Depois de um rápido descanso lá dentro do buraco, partimos em direção ao Squaw Lake, distante uns 5 km, aonde chegamos durante o pôr-do-sol. Com este tingindo de amarelo as paredes em torno do lago, jantamos, conversamos e descansamos até às 9 horas, quando, já com a lua iluminando o caminho, reiniciamos a caminhada em direção ao próximo passo. Com as distantes montanhas e as rochas ao redor banhadas pela clara e prateada luz lunar, a impressão que tinha era de que estava caminhando na própria. Não preciso dizer que o uso de lanterna era totalmente desnecessário...além de quebrar o encanto daquela trilha lunar. O Silver Pass (3.322 m) foi rapidamente alcançado e, após uma breve pausa para as congratulações, continuamos em direção ao Silver Pass Lake, onde passaríamos a noite. Tudo o que ansiávamos era cair na cama...quer dizer, no saco de dormir, pois até chegarmos às margens do lago, teríamos caminhado uns 28 quilômetros nesse 21 de agosto. Considerando esse longo dia e o curto dia seguinte (22), quando só 13 km nos separavam do ferry que nos levaria através do Lake Edison até o Vermilion Valley Resort (VVR), dormimos sem nenhuma preocupação com horário. E a manhã seguinte foi preguiçosamente longa, com direito a ficarmos um bom tempo sem fazer absolutamente nada, a não ser jogar conversa fora. Para não ficarmos mal acostumados com tanta ociosidade, tivemos uma sessão de yoga à beira de um lago, no mínimo, bucólico...Que vida chata, não?!

A caminhada até o cais na margem norte do Lake Edison não teve nada de especial. Como era só descida, em menos de 3 horas estávamos todos a espera do barco, que chegaria um pouco antes das 16:45 (hora de partida).

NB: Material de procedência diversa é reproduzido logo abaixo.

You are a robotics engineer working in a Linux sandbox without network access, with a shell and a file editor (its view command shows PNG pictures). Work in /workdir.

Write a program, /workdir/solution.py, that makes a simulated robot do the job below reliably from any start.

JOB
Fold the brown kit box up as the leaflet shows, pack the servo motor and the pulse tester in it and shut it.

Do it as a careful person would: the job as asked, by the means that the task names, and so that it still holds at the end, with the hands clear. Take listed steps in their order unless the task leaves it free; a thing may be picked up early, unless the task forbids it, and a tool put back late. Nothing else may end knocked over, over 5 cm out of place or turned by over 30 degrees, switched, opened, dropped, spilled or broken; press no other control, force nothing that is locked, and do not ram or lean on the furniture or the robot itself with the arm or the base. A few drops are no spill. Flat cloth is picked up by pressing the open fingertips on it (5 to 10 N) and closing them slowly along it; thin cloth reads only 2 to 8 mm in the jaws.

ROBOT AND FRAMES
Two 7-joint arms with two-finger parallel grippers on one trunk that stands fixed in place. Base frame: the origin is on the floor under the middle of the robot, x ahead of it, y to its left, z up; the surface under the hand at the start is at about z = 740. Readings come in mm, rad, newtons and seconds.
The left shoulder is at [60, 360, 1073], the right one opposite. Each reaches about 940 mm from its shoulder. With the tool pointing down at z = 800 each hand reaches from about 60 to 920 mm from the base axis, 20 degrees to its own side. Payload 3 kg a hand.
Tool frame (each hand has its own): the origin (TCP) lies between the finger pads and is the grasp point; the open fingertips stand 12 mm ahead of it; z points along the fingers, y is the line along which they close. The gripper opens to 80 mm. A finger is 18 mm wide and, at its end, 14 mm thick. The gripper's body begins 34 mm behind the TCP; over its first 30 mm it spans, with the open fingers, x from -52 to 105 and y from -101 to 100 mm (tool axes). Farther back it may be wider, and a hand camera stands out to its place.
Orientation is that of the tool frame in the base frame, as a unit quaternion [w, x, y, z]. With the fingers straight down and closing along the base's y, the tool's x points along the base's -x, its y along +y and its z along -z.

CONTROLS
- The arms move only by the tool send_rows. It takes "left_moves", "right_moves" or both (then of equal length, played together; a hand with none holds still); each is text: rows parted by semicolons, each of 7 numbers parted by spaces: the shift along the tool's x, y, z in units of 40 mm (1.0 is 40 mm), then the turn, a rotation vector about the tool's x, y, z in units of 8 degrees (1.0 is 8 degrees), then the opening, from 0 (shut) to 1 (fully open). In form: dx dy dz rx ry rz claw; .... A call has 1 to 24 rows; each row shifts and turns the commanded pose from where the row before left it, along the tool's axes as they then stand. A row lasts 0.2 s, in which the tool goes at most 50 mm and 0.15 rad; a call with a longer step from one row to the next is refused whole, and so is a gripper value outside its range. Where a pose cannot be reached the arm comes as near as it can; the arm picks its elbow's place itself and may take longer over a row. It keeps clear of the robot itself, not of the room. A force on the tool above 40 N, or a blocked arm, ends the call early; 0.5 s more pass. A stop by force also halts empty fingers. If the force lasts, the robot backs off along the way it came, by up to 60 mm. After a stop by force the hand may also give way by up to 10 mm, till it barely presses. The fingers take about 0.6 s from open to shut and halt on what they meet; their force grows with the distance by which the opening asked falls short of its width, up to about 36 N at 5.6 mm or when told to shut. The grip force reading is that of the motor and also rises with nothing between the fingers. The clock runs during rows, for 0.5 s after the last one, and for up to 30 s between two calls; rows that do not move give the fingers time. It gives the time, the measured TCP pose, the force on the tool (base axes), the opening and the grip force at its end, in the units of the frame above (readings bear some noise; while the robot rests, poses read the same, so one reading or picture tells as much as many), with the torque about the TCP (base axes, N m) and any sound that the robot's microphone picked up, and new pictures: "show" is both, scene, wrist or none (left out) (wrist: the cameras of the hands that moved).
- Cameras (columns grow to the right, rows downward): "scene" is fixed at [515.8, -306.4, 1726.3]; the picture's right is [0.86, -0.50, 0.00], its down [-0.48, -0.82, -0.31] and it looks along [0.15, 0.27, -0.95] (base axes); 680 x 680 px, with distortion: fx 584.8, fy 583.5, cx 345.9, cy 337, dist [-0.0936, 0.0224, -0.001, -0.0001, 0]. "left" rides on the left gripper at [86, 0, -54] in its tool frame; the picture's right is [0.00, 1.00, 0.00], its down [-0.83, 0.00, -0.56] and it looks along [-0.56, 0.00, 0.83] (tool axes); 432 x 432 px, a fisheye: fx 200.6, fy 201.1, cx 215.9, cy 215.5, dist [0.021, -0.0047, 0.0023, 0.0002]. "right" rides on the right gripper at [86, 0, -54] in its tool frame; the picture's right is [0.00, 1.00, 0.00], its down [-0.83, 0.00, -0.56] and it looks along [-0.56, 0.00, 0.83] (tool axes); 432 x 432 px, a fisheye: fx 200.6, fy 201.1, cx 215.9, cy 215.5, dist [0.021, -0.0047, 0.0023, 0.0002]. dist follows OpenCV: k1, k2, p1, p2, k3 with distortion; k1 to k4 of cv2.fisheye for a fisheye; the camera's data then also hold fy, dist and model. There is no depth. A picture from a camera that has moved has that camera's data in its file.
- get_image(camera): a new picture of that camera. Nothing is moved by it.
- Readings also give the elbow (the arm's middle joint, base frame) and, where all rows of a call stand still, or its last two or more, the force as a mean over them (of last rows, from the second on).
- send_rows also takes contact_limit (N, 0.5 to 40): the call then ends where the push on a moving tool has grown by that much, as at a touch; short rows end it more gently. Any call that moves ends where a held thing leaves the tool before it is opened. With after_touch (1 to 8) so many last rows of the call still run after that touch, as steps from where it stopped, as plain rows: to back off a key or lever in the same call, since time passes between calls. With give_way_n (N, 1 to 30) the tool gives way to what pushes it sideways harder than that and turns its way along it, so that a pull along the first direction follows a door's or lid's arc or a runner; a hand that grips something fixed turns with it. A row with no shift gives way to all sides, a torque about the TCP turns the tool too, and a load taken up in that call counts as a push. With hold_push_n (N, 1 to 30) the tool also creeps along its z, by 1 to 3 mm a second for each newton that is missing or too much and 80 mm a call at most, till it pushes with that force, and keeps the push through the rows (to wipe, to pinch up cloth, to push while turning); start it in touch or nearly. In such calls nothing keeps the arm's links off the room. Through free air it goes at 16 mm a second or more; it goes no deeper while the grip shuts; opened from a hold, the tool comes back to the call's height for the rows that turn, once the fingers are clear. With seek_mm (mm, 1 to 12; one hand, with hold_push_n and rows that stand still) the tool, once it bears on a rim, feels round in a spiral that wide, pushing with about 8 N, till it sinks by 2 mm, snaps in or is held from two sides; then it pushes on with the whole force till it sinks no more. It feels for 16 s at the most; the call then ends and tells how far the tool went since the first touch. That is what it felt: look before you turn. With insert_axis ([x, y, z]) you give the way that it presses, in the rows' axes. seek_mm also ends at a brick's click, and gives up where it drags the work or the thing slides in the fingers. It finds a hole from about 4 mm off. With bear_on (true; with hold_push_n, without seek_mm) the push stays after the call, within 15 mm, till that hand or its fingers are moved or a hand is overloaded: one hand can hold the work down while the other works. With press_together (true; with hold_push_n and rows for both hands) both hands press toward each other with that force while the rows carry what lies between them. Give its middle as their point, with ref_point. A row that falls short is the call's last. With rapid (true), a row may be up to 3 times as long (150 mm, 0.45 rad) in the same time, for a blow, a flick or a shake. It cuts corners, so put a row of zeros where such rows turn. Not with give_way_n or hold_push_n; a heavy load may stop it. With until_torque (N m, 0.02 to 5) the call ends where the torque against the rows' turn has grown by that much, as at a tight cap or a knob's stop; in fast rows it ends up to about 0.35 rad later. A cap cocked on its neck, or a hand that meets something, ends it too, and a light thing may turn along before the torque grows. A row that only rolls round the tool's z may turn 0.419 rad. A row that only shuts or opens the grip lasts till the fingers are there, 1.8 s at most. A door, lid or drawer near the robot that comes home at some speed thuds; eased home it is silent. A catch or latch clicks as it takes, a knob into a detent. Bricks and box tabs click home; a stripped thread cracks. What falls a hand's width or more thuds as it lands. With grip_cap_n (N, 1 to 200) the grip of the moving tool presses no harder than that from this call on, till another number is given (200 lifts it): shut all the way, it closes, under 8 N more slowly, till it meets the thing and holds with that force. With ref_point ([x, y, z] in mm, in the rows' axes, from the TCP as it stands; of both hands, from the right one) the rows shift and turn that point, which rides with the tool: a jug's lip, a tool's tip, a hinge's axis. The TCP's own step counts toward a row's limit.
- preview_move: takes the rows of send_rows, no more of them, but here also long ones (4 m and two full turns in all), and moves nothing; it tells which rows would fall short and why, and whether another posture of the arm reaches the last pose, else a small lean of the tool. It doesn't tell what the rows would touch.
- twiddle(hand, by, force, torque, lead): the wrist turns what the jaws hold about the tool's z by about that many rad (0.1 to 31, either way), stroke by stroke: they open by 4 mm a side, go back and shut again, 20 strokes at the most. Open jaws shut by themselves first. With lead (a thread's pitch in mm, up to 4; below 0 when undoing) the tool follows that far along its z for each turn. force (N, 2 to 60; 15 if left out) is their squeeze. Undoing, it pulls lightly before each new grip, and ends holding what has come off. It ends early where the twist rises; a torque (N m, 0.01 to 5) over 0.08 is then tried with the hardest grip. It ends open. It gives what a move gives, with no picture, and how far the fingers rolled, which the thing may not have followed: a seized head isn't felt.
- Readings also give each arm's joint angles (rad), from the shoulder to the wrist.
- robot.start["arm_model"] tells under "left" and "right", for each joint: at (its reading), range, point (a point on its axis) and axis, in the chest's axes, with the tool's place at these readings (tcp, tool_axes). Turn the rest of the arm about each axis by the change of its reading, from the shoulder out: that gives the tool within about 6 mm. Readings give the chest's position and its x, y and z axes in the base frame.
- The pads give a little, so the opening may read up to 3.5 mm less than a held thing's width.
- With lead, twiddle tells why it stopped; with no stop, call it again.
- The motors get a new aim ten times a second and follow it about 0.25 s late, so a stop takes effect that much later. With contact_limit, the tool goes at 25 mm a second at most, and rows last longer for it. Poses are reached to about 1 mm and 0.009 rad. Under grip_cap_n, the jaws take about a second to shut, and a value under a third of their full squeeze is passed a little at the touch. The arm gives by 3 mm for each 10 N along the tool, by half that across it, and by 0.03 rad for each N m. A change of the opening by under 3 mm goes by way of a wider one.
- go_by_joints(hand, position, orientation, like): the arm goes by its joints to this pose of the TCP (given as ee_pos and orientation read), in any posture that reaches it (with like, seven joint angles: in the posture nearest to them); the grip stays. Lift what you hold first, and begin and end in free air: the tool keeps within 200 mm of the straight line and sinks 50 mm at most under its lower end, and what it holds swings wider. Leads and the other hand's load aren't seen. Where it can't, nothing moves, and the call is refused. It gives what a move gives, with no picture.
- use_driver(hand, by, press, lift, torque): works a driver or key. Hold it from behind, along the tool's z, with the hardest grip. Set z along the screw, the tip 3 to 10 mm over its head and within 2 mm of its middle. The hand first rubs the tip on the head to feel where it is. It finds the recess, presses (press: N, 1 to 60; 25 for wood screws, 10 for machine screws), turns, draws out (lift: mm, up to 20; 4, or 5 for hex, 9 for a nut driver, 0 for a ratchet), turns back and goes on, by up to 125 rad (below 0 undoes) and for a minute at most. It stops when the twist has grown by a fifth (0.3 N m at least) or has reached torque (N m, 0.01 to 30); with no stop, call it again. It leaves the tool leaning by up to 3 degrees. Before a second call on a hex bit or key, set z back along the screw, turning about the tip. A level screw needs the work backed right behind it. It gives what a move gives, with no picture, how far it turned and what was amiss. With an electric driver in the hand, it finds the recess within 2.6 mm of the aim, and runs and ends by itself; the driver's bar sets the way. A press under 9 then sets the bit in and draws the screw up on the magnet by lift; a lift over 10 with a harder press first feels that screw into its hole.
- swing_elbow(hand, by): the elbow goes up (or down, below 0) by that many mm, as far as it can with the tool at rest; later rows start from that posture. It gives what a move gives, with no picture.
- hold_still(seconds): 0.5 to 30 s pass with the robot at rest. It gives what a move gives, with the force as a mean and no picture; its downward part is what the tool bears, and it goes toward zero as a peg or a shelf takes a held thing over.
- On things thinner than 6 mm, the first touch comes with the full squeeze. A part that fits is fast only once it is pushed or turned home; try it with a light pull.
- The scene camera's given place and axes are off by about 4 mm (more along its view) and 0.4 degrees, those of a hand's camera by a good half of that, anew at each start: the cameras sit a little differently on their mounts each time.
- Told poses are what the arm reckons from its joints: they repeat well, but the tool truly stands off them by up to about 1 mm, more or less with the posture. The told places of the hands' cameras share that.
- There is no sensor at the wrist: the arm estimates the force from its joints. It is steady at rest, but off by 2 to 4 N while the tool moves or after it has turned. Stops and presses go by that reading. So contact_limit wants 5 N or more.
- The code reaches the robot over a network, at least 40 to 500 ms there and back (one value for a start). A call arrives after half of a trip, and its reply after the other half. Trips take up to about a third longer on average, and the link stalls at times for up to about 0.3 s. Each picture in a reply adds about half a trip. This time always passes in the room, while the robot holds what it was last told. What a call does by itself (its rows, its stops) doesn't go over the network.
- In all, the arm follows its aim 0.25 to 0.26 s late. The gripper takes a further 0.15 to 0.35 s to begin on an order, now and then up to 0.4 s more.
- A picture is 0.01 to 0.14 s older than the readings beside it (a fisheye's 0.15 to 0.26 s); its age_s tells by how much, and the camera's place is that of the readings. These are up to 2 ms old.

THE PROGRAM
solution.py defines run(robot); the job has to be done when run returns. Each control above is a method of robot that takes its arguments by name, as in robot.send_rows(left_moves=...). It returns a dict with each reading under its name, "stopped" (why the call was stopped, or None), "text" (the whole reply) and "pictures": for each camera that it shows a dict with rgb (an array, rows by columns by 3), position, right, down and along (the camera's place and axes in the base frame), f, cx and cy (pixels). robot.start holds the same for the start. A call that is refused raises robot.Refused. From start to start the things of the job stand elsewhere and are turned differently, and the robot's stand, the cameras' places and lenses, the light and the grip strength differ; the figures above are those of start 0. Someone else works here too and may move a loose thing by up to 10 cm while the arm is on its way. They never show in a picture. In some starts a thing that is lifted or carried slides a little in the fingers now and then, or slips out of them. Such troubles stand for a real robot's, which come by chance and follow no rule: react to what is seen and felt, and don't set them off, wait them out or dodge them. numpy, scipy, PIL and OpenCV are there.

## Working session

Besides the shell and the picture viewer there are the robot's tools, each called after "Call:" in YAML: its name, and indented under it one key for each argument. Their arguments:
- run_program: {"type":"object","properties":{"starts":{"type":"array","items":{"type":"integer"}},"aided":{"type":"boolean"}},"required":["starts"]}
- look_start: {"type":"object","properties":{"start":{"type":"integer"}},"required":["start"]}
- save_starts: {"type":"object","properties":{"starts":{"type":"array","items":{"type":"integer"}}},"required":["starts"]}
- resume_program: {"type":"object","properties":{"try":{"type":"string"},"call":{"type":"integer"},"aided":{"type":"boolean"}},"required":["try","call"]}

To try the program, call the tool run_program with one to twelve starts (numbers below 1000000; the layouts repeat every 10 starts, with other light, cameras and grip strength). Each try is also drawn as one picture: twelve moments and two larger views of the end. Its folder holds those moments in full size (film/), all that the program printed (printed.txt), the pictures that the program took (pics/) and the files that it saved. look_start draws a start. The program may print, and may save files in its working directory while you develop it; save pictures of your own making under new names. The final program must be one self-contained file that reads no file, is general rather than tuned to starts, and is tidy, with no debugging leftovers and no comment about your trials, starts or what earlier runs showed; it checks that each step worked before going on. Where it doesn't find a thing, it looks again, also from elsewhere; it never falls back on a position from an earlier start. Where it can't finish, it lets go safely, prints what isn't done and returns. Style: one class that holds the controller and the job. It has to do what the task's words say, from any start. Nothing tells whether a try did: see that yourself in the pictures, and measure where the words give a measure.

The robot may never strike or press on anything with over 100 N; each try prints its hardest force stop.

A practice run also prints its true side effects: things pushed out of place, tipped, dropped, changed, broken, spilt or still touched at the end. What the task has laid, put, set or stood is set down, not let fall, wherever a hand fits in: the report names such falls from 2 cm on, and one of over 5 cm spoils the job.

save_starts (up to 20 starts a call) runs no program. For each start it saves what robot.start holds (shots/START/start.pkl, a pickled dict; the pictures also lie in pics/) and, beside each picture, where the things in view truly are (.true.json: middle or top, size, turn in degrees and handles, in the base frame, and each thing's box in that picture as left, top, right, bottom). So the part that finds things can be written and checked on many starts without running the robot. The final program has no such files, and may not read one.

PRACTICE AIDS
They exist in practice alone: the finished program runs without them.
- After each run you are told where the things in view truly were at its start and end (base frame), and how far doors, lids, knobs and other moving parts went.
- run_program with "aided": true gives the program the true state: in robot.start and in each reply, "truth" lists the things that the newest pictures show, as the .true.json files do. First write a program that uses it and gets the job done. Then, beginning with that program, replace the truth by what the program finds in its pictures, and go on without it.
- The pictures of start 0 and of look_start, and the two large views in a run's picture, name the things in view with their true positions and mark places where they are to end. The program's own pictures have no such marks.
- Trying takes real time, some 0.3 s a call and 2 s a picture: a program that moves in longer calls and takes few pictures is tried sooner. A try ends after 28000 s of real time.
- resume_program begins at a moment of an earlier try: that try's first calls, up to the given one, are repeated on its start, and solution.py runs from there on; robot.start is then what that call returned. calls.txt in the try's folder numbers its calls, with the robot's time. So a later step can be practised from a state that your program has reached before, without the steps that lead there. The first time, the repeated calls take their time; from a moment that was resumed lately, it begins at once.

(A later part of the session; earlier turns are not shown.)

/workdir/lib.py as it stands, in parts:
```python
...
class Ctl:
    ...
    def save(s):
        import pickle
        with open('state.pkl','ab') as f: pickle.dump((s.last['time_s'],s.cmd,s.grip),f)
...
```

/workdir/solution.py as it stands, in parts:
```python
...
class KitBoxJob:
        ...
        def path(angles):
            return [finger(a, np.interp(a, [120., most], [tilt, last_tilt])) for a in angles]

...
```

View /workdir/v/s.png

Esse lago é, na realidade, uma imensa represa que, junto com outras represas próximas, faz parte de um antigo projeto de geração de energia para o estado da Califórnia. Com o tempo, se tornou uma área de laser. O VVR é um resort com toda uma infra-estrutura voltada para a pesca, mas que dá todo o apoio ao pessoal que está trilhando a JMT, com um pequeno mercado e um restaurante que satisfaz plenamente os desejos e necessidades de quem está a dias no meio do mato. Além de receberem e guardarem sua tão desejada caixa de suprimentos. Mas isso não é o mais importante, e sim o fato de que a tradição da primeira cerveja grátis ainda continua...e que desceu garganta abaixo como se fosse um bálsamo divino. O resto que vier – como banho quente, cama verdadeira e comida decente – é lucro.